Compare him to the recently deceased Charlie Watts now. His drumming was the opposite of Moon’s. In fact, he was lauded because he stayed so well “in the pocket,” which is another term for playing with the beat. Neither Ronnie Wood nor Keith Richards set the world on fire with their instrumentation either where they could be compared to peers of theirs like Jack Bruce or Jimi Hendrix, respectively. In fact, Richards is probably more known as one of the first rock ‘n roll memes for how many times he should have died by now but how he will probably be around at the end of civilization with the cockroaches. For the Rolling Stones, the whole is far greater than the sum of the parts.
But that doesn’t necessarily mean the Stones’ popularity was undeserved. Music is not mathematics. There’s no formula for making something that will resonate enough to get someone to listen. It’s hard to write a good song and even harder to write a catchy one. No, the Rolling Stones weren’t virtuosos, nor did they stray too far away from their wheelhouse. They did, however, write a buttload of songs that people cherish, that connect with the hearts and souls of listeners across countries, across decades, across political cognitive dissonance. That means something.
What it all boils down to is that the argument really has no winners unless you’re in an echo chamber. I love prog rock and heavy metal, two of the most cerebral, technical subgenres within rock music, but one would be foolish to discount the kinds of music that can have a mass hold on large numbers of people. To do that with a sound that is culturally relevant and artistically viable is an accomplishment all on its own. I’m not going to bash what is called “pop” music today, but the Stones did write their own music after the same cover band gestational period that rock had mired itself in at the beginning of its existence. If you deny that, go back and check to see how many white artists wrote a majority of their own songs, even before the Beatles. They sang standards. They covered old bluesmen or Chuck Berry or Little Richard. The true test was when they would start to branch out. The Stones did that and didn’t lose their fastball. They weren’t writing songs handed to them by corporate writers. If you enjoy that, more power to you, but you have to recognize sourcing and origins, no matter how much you like Britney Spears’ voice2.
The Rolling Stones really don’t deserve this.
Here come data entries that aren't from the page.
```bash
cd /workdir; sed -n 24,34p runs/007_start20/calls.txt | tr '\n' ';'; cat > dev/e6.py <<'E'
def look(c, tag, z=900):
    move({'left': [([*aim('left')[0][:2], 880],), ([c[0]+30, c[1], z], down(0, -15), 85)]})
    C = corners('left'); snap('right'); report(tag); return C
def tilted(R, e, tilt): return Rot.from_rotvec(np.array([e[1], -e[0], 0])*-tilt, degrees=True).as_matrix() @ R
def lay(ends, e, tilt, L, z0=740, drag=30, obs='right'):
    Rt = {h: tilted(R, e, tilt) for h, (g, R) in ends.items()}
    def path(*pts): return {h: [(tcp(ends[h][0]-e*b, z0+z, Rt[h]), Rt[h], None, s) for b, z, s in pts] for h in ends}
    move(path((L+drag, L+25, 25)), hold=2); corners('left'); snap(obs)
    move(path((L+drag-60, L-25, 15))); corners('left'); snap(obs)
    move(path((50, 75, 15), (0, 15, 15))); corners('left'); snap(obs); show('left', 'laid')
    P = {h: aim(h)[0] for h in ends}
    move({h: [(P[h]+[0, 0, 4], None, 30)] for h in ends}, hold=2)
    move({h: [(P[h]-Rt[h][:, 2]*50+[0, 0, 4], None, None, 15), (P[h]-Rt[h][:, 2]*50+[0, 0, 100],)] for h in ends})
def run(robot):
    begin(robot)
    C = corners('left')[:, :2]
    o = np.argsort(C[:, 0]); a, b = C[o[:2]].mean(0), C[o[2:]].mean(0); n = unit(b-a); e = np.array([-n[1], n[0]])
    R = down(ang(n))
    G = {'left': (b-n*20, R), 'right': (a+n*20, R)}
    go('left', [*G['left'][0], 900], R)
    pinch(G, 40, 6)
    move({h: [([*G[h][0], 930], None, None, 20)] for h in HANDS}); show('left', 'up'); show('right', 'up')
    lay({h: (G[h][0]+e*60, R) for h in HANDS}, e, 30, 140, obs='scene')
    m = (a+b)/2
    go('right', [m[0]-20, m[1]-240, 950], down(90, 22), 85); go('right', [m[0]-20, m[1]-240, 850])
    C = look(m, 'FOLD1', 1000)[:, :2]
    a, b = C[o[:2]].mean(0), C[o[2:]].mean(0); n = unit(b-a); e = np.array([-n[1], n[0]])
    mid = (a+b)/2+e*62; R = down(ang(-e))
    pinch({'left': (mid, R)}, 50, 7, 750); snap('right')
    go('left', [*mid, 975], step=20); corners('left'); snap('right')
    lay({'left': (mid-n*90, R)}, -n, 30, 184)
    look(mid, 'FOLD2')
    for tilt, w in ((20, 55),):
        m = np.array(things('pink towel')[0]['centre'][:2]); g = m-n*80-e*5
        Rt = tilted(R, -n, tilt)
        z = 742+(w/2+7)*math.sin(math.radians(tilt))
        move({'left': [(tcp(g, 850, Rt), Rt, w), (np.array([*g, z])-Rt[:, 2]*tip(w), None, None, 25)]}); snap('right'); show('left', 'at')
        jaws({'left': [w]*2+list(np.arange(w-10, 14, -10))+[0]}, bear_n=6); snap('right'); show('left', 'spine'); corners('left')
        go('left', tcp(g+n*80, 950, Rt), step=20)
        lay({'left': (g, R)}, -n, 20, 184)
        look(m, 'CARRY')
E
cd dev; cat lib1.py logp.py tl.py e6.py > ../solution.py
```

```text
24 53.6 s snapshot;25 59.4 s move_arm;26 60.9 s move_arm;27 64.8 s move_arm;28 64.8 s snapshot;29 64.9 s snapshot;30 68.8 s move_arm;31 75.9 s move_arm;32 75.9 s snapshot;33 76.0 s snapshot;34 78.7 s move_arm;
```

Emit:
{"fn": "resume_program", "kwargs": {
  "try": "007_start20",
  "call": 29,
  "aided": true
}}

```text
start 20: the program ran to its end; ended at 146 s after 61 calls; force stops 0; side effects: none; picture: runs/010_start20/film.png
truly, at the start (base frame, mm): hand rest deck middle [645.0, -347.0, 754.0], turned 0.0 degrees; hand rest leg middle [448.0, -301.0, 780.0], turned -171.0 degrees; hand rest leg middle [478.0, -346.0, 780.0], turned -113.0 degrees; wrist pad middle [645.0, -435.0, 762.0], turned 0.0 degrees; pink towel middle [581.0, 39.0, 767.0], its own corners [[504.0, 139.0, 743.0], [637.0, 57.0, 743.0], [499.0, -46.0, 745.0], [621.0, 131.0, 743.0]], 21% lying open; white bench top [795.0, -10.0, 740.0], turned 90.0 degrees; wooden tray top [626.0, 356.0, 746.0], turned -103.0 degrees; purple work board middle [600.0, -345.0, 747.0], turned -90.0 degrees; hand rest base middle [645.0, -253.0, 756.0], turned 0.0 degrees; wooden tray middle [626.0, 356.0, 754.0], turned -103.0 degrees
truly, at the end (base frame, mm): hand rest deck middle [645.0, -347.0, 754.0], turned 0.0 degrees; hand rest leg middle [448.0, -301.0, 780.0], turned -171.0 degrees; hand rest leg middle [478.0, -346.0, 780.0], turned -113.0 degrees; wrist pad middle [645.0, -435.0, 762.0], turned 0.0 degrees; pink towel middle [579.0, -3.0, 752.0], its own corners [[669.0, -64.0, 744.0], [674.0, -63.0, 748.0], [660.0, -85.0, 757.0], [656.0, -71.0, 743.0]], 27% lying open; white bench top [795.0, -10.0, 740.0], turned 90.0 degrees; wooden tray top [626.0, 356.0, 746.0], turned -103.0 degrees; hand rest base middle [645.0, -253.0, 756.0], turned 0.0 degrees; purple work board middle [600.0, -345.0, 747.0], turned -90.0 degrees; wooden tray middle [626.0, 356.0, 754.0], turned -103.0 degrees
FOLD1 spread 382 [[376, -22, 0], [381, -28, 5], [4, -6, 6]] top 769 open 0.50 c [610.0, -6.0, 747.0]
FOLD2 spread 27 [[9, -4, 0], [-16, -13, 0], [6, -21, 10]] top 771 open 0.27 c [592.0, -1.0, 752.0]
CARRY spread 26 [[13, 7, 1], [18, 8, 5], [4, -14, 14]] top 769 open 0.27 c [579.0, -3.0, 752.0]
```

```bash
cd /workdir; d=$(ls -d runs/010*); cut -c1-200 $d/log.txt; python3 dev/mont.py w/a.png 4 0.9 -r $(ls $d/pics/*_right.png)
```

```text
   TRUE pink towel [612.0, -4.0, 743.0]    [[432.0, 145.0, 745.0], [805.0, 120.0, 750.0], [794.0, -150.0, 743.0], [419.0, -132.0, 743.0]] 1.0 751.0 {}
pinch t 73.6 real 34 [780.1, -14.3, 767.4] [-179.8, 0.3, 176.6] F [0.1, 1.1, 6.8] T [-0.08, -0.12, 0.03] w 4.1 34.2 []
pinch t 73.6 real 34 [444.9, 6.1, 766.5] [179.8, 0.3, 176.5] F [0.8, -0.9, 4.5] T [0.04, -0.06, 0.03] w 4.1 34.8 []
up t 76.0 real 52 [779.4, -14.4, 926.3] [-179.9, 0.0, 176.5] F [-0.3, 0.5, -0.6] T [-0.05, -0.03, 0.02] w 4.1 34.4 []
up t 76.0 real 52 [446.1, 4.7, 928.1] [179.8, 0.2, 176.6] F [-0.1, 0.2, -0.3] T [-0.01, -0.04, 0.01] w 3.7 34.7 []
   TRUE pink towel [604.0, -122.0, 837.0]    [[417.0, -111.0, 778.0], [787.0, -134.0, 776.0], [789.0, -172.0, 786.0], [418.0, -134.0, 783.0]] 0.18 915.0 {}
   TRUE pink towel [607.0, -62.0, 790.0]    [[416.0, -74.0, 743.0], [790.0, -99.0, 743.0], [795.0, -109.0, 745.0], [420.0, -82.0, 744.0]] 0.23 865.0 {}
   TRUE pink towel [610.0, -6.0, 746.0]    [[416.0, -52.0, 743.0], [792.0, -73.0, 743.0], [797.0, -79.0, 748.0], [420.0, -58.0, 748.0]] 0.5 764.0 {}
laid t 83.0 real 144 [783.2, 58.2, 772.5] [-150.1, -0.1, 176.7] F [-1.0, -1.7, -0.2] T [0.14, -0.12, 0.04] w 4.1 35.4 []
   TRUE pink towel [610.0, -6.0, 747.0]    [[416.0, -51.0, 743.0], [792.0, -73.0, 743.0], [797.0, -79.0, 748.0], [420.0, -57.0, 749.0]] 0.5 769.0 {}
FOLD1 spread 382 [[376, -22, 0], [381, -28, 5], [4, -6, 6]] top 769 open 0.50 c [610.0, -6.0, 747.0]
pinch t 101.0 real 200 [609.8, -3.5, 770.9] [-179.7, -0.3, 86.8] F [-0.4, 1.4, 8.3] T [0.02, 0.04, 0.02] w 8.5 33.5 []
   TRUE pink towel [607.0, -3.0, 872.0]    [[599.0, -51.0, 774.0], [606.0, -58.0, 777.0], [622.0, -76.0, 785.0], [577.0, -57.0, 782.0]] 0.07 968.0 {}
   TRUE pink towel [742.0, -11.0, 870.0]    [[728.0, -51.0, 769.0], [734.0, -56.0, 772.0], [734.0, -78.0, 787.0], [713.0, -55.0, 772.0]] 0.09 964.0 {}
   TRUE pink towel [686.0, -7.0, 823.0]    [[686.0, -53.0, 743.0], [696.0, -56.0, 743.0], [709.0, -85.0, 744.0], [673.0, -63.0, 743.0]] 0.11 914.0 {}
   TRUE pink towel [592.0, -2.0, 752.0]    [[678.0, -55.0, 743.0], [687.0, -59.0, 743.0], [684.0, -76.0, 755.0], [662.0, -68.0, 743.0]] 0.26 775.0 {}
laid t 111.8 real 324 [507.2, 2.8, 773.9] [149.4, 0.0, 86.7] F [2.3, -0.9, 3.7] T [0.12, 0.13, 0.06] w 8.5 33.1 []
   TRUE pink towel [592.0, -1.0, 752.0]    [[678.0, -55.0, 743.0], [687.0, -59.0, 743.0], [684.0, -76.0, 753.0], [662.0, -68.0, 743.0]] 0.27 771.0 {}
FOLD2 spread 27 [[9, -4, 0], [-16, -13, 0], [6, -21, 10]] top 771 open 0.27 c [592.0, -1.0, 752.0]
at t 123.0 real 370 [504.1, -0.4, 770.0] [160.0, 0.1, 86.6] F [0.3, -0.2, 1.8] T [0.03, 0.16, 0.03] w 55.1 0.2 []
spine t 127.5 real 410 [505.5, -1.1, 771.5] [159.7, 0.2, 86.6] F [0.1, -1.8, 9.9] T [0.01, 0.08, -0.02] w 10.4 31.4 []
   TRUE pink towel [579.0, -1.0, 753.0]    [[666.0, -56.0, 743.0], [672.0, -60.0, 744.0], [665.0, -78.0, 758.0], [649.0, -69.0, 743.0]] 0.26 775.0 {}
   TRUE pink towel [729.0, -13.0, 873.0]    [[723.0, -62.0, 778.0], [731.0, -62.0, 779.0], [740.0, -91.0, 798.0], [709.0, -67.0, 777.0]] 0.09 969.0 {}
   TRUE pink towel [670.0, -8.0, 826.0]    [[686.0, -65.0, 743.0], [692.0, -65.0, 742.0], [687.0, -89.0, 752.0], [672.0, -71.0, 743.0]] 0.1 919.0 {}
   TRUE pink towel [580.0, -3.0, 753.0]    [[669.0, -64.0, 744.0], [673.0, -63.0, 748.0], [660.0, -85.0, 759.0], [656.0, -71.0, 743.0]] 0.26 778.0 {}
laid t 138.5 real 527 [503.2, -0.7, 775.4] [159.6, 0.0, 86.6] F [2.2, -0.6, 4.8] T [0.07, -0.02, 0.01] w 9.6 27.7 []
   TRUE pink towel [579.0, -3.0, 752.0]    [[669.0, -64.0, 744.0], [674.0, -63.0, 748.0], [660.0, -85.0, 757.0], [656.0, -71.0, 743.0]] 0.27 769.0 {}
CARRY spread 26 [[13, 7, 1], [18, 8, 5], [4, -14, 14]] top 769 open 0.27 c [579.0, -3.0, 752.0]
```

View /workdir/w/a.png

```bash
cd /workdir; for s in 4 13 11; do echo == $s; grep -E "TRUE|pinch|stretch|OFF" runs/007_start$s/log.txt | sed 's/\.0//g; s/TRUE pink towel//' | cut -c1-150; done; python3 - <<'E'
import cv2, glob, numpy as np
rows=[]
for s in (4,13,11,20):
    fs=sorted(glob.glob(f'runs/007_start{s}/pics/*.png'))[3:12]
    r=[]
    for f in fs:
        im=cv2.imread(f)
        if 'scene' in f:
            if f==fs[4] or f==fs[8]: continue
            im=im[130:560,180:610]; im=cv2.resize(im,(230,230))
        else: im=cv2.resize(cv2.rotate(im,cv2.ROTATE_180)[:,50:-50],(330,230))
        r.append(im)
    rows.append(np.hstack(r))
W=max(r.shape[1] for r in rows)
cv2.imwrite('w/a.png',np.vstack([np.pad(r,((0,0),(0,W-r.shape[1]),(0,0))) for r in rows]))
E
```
To his credit, Jagger is taking it all in stride it seems. Still, sometimes, the art one creates isn’t going to be dense and technical. Sometimes, the best instrumentalists aren’t going to break through. It still doesn’t lessen the impact of the music you like, whether it’s simplistic like that of the Stones or even the bubblegum pop of modern years or if it’s created in the minds of utter madmen like Daltrey’s bandmate or anyone in the Beatles. Anything else is just musicians beefing, and God willing, you hope they don’t take it too far like Death Row Records and Bad Boy Records did in the late ‘90s.
Before arguing with me that they didn’t, Ozzy Osbourne’s favorite band in 1970 was the Beatles. They influenced Black Sabbath. That’s just a fact.
Regardless of who wrote Spears’ or Christina Aguilera’s or NSync’s songs, at least those writers get credit. I hate to pick on Led Zeppelin because I like their music so much, but I’m not sure they really ever paid a debt commensurate to how they brazenly tried to pass off older Black musicians’ songs as their own.